Georg Friedrich Bernhard Riemann (1826-66), within the short lifespan of 40 years, had achieved what 400 years of mathematicians cannot. Starting from his doctoral thesis at age 25, which is the foundation of complex analysis, he had written numerous foundational papers including what is to be the beginning of spacetime mathematics. The title of this particular paper is ‘On the Hypotheses which lie at the Bases of Geometry’. http://www.emis.de/classics/Riemann/WKCGeom.pdf He would have been the first to formulate the principle of general relativity but unfortunately his life was cut short by tuberculosis.

Roughly ten years after his death, the English mathematician William Kingdon Clifford, one of the few who realized the significance of Riemann’s opus, responded to the task of translating his papers into English. The rest of this story is history.
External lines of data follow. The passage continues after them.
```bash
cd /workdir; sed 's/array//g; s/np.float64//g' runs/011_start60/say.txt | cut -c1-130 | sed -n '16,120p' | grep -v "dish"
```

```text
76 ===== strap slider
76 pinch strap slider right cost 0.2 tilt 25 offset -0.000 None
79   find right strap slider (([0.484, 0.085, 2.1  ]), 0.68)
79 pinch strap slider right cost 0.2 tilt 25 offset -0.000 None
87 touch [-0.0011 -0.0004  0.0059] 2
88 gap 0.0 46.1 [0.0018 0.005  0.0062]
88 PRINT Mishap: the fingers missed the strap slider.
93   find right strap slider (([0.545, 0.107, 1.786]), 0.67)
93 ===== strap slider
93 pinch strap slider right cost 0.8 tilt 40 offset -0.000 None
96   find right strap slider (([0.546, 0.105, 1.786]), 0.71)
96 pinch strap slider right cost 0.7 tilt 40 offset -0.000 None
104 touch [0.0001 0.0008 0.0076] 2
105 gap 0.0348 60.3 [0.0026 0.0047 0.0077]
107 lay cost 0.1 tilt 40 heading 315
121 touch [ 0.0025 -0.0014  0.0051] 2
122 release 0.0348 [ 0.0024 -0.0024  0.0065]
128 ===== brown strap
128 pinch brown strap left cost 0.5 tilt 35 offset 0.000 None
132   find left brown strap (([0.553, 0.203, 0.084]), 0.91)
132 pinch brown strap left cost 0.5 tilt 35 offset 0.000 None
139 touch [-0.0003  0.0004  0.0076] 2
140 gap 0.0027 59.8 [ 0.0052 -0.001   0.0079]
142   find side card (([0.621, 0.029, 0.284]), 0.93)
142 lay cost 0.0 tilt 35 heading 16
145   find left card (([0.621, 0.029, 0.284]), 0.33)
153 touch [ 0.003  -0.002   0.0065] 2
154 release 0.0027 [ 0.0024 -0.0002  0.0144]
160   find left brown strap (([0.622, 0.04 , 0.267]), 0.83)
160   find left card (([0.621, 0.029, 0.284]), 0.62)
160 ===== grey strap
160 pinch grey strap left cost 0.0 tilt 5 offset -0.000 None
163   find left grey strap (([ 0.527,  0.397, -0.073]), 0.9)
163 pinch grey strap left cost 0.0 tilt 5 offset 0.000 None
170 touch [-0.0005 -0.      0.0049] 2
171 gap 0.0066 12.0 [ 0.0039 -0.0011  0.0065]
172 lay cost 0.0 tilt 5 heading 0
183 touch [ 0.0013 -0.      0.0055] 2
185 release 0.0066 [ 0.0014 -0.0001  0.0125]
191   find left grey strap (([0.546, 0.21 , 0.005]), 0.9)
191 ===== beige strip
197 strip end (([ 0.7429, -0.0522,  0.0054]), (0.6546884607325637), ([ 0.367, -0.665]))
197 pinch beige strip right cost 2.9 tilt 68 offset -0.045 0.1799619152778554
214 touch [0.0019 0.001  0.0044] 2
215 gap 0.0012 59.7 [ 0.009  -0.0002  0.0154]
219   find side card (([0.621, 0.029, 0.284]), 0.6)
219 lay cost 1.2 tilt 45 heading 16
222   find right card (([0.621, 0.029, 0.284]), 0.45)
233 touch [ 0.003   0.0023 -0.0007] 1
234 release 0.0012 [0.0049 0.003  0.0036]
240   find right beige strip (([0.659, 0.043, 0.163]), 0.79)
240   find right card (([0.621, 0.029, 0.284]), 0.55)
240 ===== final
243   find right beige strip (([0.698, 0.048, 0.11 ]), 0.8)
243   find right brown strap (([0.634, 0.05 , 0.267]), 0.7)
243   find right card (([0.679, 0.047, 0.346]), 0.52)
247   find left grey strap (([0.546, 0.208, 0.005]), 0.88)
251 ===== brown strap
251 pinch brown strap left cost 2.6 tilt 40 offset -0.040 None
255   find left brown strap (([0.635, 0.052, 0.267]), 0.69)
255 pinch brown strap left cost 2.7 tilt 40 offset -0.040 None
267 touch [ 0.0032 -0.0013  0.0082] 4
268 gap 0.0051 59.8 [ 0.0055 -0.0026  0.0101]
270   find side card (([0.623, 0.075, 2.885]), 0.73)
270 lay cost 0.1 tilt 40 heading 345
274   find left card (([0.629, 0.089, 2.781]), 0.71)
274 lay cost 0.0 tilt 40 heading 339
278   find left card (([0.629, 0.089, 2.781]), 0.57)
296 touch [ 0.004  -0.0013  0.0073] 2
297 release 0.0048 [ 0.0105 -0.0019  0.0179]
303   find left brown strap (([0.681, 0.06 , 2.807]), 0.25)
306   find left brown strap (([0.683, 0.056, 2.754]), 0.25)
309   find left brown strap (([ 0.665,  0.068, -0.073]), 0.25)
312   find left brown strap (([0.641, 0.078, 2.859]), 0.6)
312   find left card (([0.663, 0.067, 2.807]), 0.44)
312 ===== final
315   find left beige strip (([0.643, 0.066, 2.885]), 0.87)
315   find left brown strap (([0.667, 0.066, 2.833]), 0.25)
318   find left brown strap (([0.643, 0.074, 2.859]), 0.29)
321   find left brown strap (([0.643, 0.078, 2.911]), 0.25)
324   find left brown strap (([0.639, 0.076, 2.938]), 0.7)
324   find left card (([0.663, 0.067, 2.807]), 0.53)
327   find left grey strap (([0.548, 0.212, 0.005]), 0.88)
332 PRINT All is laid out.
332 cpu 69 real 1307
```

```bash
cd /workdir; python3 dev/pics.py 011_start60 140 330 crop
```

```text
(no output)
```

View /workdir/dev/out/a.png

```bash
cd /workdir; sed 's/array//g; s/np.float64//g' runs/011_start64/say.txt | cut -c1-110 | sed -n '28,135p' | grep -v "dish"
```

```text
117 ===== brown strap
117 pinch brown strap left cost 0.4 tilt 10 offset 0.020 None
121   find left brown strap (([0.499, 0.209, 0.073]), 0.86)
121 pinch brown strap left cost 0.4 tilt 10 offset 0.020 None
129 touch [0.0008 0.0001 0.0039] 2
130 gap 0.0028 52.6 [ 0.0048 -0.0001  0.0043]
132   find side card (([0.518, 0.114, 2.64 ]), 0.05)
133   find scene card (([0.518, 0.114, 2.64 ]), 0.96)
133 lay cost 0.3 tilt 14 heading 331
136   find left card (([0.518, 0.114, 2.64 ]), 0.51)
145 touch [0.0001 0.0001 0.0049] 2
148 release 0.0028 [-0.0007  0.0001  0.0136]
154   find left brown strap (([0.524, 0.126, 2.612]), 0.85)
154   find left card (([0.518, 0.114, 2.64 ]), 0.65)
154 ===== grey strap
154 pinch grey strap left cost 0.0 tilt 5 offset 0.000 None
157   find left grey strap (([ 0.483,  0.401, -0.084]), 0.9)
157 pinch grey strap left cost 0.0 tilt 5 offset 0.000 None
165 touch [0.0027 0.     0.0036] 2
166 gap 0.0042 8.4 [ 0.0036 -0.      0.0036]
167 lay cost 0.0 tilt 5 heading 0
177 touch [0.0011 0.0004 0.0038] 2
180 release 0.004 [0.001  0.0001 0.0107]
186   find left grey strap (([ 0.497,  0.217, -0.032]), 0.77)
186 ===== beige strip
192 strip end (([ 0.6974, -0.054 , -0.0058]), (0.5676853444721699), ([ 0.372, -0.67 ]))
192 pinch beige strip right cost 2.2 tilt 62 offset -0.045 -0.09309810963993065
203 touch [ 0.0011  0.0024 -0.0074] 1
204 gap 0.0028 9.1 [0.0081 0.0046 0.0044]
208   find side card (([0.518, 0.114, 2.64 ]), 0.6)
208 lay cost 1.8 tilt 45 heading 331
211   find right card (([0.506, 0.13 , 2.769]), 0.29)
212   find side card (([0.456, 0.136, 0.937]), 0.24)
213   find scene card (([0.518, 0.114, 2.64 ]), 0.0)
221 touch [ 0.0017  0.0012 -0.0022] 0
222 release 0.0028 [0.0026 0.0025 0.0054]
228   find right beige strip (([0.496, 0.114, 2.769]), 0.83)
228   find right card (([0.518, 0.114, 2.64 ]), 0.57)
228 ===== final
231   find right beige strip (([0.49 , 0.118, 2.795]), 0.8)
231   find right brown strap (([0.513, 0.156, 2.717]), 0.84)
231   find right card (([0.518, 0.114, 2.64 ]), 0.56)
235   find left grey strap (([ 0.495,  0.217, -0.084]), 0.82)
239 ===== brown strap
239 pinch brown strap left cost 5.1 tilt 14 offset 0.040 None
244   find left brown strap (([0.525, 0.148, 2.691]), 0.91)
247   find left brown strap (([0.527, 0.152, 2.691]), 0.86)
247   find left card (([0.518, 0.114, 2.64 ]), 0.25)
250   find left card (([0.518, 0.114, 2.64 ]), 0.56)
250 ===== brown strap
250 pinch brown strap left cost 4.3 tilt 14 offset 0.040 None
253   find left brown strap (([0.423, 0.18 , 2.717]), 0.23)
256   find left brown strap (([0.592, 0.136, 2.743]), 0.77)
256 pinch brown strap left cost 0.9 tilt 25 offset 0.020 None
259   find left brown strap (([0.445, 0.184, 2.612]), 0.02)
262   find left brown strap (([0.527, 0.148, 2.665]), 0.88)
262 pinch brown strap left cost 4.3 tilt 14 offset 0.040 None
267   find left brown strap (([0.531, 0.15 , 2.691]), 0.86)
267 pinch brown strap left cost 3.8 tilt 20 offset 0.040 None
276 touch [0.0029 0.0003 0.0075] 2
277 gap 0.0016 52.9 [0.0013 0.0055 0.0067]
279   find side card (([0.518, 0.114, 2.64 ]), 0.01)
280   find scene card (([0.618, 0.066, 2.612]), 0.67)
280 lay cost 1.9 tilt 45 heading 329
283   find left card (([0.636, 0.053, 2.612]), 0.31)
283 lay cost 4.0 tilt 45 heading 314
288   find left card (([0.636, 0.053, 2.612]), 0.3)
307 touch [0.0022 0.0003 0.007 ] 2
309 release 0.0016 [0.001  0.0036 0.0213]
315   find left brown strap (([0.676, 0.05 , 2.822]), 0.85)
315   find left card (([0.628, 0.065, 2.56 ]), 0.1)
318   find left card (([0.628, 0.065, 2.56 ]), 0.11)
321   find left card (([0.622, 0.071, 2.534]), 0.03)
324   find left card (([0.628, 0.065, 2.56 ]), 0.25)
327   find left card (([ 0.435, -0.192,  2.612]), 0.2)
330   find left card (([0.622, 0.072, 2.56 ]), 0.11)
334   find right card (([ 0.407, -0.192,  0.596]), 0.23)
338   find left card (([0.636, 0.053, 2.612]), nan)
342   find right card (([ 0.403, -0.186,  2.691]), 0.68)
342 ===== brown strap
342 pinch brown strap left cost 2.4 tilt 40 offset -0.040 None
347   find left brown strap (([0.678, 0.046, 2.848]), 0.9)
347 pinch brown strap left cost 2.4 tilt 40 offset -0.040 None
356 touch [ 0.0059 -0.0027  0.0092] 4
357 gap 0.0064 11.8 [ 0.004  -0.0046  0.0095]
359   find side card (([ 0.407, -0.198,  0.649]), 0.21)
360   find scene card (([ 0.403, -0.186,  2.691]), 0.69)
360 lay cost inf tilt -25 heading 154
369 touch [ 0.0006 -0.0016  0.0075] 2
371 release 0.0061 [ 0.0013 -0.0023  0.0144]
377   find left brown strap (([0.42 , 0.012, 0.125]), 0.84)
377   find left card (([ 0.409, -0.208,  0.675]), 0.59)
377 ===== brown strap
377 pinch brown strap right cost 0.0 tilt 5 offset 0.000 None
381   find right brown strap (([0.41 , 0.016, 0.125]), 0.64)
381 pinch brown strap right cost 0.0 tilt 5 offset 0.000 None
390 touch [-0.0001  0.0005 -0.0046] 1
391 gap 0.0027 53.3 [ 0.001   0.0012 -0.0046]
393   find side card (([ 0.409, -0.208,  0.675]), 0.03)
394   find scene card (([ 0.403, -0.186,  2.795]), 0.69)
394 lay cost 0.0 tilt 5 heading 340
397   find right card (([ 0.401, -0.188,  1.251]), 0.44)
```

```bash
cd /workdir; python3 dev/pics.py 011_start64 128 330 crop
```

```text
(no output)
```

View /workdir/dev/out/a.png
Although Riemann’s paper only talked about n-ply extended magnitude of space and manifold, his n-ply extended magnitude can easily and logically be applied to time. This is possible if and only if it is agreed that time, like space, can also be multidimensional. Furthermore that the multiple dimensions of time can only be found at the infinitesimal region of space, and this tiny region of space and time can truly be called a region of spacetime. The quantization of spacetime is a necessary outcome when both time and space are attributed with directional properties given by definitions of their respective unit vectors (and to satisfy the continuum hypothesis, these unit vectors become the null vectors when viewed globally). These spacetime quanta could never have been more lucidly described than by reading Max Jammer’s book ‘Concepts of Space: The History of Theories of Space in Physics’, 3rd and enlarged edition, pages 162-63, Dover, 1993.